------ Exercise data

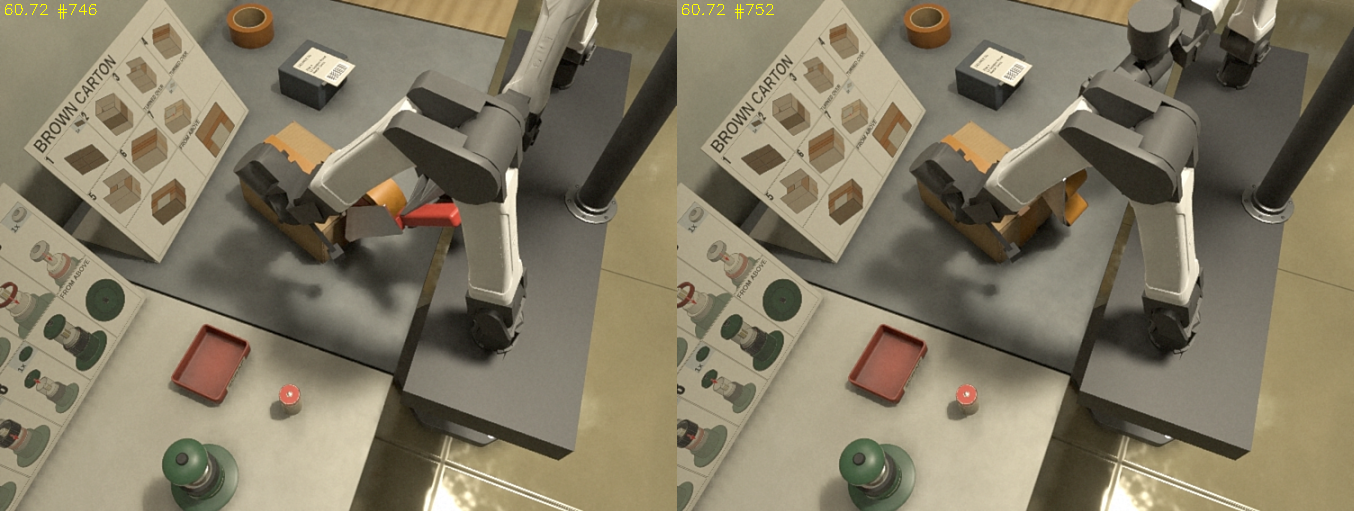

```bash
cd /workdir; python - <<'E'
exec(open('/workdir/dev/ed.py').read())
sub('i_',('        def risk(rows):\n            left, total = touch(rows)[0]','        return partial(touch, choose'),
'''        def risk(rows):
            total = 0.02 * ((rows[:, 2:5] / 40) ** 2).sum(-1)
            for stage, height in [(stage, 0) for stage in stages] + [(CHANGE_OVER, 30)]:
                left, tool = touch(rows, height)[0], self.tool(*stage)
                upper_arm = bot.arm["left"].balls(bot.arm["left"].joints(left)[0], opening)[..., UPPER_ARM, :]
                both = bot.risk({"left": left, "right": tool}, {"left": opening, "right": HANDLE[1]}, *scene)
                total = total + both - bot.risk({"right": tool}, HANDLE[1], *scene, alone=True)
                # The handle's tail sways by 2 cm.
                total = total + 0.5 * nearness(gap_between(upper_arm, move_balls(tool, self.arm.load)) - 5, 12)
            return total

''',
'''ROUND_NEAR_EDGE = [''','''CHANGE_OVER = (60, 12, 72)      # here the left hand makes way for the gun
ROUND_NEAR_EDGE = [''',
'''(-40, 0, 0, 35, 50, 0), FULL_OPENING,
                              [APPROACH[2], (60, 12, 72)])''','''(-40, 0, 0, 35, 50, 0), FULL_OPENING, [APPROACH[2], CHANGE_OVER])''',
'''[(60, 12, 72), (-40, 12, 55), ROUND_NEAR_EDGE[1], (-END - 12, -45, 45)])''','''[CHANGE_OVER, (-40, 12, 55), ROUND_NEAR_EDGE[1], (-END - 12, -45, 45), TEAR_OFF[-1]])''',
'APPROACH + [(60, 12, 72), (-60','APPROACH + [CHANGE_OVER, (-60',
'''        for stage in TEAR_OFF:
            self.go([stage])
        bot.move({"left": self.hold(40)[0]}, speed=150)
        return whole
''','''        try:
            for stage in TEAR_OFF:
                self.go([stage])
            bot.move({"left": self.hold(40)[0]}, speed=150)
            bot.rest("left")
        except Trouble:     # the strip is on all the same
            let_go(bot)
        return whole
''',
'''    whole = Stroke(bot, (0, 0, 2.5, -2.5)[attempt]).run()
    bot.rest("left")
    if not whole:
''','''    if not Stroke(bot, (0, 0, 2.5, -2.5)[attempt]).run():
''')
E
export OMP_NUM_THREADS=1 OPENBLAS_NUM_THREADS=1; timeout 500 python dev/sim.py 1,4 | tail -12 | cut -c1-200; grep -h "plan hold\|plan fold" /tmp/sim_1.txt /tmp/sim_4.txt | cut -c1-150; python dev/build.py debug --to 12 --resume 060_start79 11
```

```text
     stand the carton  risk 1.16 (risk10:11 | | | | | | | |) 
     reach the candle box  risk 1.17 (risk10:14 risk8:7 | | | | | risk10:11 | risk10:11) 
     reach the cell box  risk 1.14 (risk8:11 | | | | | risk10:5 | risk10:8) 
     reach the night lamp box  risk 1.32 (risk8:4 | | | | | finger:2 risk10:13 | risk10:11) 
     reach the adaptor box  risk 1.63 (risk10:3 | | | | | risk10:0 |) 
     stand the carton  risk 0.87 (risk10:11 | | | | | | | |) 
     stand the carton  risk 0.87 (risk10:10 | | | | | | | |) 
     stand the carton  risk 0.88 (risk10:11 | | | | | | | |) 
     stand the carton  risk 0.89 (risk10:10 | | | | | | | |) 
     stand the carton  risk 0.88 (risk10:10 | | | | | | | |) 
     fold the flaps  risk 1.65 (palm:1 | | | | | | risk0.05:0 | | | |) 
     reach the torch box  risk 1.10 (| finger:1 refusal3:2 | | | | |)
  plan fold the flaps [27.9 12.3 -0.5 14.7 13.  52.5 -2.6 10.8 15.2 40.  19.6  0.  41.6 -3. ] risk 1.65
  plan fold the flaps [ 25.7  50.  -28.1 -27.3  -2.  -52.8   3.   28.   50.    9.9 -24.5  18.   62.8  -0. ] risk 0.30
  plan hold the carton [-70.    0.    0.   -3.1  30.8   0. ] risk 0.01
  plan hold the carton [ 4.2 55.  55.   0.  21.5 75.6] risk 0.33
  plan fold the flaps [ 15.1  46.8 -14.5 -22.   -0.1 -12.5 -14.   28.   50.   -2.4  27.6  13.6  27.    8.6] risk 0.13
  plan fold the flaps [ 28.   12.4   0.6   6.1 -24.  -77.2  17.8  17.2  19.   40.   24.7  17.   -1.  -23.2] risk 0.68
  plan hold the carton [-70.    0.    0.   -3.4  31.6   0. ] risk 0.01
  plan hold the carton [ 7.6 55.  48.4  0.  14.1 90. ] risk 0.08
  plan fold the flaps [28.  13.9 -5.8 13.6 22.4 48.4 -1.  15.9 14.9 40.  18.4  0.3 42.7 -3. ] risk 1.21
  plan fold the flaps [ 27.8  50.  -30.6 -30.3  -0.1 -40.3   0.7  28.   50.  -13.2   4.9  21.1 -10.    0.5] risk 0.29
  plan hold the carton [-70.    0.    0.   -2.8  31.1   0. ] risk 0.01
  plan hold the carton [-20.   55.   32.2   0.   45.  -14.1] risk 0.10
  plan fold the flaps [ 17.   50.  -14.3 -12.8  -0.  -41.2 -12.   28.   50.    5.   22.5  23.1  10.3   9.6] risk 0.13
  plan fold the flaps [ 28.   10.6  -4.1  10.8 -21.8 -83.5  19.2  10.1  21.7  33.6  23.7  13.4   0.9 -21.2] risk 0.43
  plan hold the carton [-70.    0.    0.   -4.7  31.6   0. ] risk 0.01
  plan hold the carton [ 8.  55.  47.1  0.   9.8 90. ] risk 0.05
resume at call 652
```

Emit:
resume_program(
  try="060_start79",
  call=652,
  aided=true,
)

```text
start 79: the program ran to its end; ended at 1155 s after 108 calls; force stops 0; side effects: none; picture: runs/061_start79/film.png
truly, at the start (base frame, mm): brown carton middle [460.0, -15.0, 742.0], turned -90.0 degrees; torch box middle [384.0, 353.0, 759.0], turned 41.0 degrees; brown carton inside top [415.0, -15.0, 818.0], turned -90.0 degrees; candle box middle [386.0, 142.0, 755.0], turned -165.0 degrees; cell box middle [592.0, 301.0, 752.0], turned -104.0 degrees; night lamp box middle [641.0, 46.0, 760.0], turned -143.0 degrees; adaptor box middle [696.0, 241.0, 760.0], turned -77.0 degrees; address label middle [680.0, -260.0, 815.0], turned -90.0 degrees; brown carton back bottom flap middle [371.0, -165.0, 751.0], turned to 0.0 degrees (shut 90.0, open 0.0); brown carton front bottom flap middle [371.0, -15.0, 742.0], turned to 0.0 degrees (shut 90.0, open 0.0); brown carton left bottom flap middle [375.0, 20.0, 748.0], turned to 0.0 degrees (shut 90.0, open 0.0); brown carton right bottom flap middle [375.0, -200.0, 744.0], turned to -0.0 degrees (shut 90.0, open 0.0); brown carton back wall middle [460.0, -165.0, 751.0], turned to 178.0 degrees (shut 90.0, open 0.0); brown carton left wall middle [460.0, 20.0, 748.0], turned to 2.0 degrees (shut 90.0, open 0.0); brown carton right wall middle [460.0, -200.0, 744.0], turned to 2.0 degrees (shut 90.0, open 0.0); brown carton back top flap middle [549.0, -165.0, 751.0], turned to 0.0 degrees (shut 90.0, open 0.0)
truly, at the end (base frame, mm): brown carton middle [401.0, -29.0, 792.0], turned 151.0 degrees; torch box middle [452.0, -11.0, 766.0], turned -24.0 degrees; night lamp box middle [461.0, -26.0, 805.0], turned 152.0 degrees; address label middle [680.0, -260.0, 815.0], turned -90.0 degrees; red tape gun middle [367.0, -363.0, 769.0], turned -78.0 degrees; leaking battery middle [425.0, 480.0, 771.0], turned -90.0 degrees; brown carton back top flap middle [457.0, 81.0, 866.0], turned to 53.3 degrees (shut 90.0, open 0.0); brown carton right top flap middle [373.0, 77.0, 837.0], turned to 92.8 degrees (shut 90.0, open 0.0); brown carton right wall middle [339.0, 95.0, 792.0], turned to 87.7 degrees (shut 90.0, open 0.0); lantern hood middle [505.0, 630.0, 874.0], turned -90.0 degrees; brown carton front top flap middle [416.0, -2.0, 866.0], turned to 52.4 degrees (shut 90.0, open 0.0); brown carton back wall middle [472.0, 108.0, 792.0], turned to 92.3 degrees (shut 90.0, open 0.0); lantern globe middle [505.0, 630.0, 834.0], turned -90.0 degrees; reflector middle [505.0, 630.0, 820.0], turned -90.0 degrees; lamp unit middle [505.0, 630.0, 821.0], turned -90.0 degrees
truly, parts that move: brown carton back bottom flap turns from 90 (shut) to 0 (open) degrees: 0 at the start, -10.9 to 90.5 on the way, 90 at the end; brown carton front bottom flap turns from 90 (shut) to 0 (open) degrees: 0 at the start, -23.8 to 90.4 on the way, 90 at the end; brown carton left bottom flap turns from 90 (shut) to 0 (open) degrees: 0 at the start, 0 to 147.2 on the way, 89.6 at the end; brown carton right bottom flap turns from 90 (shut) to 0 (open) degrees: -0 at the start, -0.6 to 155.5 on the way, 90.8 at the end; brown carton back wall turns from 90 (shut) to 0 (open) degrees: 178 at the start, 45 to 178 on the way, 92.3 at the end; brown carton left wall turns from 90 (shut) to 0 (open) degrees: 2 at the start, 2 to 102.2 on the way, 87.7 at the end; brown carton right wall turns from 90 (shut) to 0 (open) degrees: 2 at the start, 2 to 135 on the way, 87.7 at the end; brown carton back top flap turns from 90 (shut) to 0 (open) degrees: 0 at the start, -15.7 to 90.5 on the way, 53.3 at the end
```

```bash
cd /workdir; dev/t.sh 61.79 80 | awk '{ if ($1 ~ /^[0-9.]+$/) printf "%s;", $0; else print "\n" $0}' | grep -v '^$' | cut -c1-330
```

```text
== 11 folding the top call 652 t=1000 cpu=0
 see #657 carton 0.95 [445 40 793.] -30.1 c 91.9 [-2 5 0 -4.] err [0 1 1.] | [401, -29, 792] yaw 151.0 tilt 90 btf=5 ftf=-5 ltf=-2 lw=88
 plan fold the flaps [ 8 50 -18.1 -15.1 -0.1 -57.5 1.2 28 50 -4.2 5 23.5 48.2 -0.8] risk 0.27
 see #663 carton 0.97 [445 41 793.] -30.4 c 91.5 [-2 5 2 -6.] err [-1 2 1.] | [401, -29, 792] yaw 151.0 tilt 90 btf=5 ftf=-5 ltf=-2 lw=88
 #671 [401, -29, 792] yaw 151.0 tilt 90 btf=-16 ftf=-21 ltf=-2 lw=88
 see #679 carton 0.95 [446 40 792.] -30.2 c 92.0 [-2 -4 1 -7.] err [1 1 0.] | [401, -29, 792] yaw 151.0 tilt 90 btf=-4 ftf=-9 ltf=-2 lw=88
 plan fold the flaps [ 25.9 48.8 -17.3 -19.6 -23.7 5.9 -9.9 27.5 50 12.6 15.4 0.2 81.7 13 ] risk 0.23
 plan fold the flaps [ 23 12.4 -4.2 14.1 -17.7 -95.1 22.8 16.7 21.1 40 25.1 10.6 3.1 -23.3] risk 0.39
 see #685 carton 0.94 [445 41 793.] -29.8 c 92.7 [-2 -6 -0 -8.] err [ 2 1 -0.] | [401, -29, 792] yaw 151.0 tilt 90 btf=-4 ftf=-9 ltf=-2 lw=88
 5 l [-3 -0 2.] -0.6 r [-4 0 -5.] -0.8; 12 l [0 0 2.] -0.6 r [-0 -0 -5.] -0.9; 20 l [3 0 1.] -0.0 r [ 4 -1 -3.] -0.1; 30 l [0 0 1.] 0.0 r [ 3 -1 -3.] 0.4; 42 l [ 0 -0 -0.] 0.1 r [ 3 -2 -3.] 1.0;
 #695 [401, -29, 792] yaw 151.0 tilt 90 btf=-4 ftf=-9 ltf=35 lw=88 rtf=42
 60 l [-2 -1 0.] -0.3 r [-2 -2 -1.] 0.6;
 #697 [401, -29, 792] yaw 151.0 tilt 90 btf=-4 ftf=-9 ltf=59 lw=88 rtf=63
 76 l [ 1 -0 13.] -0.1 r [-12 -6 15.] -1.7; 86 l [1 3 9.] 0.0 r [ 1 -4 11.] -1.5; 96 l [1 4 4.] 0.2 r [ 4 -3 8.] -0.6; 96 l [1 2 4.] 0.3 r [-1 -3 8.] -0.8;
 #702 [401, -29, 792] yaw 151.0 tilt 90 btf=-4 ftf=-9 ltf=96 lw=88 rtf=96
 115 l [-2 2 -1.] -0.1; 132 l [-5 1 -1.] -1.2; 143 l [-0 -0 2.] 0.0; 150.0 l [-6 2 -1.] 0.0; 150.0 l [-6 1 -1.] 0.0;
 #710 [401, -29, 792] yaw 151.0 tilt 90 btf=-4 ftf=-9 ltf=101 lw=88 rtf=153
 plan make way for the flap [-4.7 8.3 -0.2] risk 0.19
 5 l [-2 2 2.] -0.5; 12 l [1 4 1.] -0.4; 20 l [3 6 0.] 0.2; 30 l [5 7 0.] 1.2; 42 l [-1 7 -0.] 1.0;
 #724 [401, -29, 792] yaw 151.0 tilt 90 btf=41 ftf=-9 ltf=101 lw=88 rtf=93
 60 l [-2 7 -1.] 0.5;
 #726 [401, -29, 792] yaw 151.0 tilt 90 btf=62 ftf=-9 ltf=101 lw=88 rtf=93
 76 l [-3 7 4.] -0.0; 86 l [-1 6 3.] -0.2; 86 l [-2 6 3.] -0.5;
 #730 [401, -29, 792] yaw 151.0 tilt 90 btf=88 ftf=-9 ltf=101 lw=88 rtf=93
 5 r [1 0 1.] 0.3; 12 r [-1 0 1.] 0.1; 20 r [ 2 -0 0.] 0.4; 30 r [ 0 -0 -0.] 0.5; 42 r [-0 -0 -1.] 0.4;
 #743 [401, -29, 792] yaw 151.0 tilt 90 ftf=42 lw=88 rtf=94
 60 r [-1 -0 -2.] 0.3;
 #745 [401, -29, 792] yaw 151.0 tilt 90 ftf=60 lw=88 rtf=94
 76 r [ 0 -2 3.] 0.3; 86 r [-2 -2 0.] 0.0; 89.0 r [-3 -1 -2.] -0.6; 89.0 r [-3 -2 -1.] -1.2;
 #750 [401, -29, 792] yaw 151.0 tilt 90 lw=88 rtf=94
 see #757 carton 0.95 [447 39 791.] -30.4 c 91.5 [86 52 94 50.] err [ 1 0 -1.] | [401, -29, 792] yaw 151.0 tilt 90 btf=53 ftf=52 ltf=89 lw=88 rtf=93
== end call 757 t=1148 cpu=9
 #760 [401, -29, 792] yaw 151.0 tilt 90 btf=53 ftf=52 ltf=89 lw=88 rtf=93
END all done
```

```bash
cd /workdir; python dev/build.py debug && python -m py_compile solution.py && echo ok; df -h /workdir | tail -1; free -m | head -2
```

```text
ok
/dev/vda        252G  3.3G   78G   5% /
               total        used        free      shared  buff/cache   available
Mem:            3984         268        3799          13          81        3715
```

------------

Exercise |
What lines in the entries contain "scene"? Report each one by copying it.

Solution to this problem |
                both = bot.risk({"left": left, "right": tool}, {"left": opening, "right": HANDLE[1]}, *scene)
                total = total + both - bot.risk({"right": tool}, HANDLE[1], *scene, alone=True)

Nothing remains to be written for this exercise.